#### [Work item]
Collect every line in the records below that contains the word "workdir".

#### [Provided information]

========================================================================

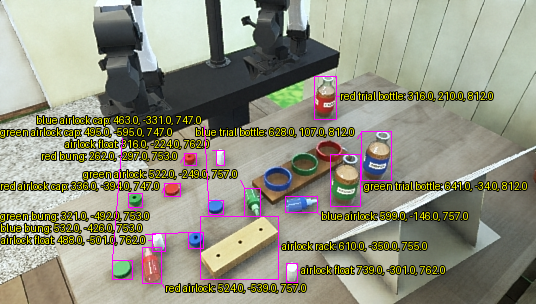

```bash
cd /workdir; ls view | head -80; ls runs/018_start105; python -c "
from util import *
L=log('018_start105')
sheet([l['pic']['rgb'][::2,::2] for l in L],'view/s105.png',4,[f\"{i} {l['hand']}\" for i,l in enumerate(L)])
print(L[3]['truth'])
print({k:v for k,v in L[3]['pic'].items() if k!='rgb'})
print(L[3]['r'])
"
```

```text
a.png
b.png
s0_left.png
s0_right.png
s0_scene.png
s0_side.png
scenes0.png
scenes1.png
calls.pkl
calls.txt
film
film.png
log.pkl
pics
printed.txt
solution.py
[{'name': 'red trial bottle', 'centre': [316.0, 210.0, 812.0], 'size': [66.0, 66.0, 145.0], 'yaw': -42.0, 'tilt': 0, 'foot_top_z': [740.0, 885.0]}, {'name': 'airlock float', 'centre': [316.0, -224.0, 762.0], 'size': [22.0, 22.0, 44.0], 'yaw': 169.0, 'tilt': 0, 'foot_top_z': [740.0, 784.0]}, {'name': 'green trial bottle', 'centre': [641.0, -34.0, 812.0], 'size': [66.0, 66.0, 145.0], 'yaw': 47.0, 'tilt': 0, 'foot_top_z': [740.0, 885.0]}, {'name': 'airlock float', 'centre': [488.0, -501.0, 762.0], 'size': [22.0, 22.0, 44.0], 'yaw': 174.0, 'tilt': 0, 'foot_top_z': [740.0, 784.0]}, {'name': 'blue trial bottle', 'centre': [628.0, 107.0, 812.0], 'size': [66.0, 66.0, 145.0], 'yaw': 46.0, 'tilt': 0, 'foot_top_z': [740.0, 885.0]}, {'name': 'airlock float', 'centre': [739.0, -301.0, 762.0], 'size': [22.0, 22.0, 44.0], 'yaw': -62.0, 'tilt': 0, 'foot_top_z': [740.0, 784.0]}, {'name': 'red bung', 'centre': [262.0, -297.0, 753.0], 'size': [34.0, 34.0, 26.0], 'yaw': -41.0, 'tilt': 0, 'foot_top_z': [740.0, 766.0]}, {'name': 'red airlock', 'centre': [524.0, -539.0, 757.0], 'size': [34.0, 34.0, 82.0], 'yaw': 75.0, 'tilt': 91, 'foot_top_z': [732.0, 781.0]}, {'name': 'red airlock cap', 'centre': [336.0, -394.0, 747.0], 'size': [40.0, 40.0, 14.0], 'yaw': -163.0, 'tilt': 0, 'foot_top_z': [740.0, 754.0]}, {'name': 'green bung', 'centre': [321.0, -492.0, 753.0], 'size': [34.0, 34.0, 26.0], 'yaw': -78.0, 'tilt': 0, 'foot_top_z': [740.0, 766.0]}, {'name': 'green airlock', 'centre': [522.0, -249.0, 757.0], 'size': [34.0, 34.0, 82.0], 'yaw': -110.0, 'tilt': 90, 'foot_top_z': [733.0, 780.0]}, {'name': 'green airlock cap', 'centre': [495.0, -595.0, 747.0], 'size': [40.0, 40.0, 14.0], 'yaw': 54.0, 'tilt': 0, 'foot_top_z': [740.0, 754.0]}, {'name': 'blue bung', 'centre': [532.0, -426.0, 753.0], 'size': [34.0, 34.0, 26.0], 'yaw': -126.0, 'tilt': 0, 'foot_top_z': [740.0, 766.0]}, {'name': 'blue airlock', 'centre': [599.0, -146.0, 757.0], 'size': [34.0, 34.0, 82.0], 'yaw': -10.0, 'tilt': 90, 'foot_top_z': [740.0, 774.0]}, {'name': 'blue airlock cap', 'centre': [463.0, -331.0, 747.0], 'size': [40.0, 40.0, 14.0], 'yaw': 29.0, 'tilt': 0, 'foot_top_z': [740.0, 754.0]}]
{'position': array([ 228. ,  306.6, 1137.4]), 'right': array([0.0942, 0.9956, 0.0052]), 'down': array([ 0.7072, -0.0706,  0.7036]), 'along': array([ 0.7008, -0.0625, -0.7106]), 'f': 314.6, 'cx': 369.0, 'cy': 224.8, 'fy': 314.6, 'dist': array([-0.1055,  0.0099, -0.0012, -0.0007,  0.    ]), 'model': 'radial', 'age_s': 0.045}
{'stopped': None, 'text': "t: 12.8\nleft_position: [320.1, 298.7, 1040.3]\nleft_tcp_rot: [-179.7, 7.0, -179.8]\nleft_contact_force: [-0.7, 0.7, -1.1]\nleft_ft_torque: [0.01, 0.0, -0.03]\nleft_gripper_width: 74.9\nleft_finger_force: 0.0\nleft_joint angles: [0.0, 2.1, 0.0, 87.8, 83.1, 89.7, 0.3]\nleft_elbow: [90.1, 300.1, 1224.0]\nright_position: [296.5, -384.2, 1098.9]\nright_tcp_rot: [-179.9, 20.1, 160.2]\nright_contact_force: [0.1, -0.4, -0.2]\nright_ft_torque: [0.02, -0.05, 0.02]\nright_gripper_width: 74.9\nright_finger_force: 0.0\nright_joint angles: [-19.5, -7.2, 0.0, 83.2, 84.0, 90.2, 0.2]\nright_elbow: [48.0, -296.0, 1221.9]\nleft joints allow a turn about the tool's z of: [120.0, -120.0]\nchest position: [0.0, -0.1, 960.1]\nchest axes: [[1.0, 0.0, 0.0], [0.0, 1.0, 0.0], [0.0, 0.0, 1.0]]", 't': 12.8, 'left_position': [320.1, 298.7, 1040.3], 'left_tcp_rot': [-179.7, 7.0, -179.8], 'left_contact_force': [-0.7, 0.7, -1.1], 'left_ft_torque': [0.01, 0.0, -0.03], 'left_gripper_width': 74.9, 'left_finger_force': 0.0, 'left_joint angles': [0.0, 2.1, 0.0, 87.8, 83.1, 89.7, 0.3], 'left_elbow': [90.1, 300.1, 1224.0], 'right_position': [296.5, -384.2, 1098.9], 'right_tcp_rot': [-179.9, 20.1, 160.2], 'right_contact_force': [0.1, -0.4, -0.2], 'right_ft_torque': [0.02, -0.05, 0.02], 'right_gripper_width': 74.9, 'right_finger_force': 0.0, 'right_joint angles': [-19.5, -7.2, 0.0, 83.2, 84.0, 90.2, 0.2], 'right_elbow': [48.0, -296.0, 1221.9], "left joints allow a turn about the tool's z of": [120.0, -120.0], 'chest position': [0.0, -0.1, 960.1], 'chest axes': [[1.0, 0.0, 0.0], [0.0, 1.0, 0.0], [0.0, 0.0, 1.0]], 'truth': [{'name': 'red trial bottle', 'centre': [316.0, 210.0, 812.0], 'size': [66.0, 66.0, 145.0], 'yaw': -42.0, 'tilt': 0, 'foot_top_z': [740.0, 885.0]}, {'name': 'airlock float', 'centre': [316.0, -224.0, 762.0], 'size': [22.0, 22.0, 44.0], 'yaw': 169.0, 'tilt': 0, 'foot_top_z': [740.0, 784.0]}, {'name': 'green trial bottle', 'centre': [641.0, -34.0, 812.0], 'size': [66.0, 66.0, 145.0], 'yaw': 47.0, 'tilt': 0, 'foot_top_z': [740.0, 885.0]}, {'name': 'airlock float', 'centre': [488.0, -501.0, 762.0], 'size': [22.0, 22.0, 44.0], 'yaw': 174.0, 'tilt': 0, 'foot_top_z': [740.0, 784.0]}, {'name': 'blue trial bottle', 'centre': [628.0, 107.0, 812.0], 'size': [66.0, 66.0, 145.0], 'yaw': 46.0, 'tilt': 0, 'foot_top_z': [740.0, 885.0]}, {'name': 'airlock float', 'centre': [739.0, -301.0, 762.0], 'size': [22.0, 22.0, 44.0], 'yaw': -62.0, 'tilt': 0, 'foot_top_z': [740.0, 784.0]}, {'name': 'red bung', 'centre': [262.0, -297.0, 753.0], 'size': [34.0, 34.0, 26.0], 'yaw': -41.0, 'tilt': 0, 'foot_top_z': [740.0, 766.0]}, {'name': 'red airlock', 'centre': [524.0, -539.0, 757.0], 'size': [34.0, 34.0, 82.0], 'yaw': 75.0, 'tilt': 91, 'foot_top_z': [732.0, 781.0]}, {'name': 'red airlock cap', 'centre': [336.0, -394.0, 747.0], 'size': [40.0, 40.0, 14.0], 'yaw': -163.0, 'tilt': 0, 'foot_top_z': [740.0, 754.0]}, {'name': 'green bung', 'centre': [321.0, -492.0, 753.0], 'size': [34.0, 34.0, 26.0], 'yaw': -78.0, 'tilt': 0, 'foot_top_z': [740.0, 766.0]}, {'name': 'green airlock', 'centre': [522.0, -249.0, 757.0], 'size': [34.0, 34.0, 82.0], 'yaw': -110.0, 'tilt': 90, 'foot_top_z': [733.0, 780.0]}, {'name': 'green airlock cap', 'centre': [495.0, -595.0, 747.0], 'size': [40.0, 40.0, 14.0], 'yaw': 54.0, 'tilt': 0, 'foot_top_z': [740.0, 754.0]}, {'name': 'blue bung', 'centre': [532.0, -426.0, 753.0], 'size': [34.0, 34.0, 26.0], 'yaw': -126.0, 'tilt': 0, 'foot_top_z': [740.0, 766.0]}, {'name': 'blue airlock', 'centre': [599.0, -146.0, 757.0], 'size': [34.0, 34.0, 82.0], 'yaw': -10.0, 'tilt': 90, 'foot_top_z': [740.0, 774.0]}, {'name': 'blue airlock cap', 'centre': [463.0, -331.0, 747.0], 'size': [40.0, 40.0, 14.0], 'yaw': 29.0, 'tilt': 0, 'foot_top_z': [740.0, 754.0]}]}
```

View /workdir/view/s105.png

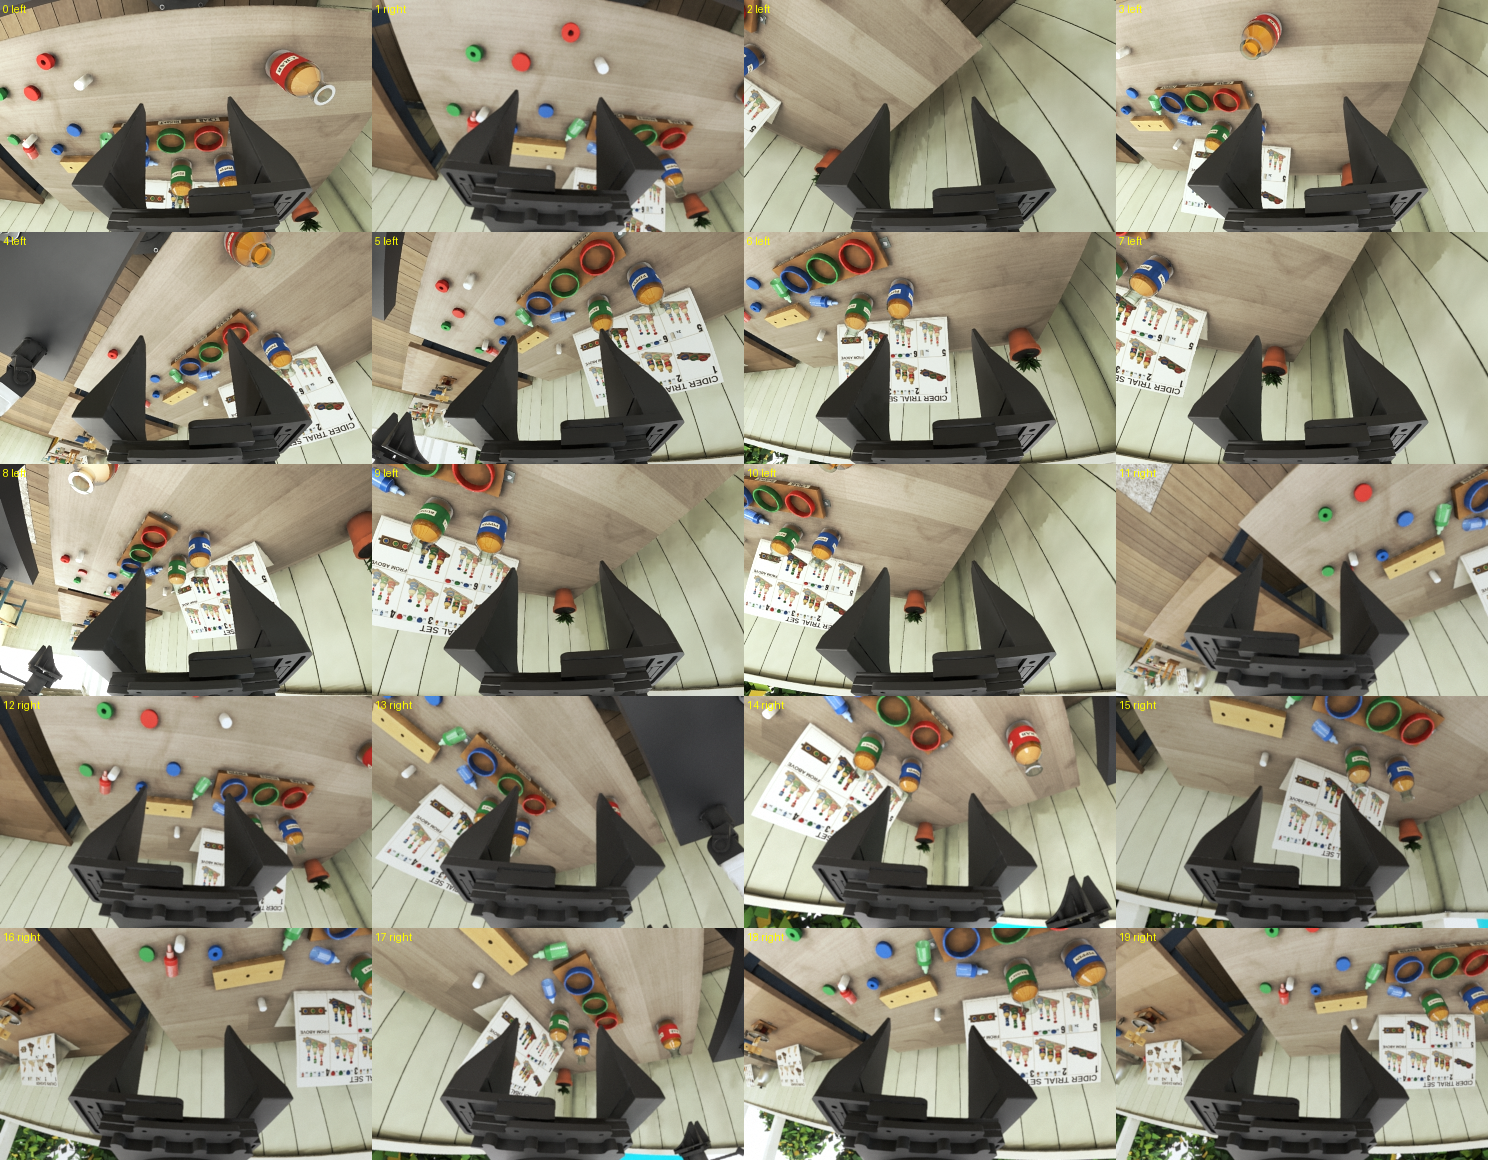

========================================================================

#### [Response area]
cd /workdir; ls view | head -80; ls runs/018_start105; python -c "
View /workdir/view/s105.png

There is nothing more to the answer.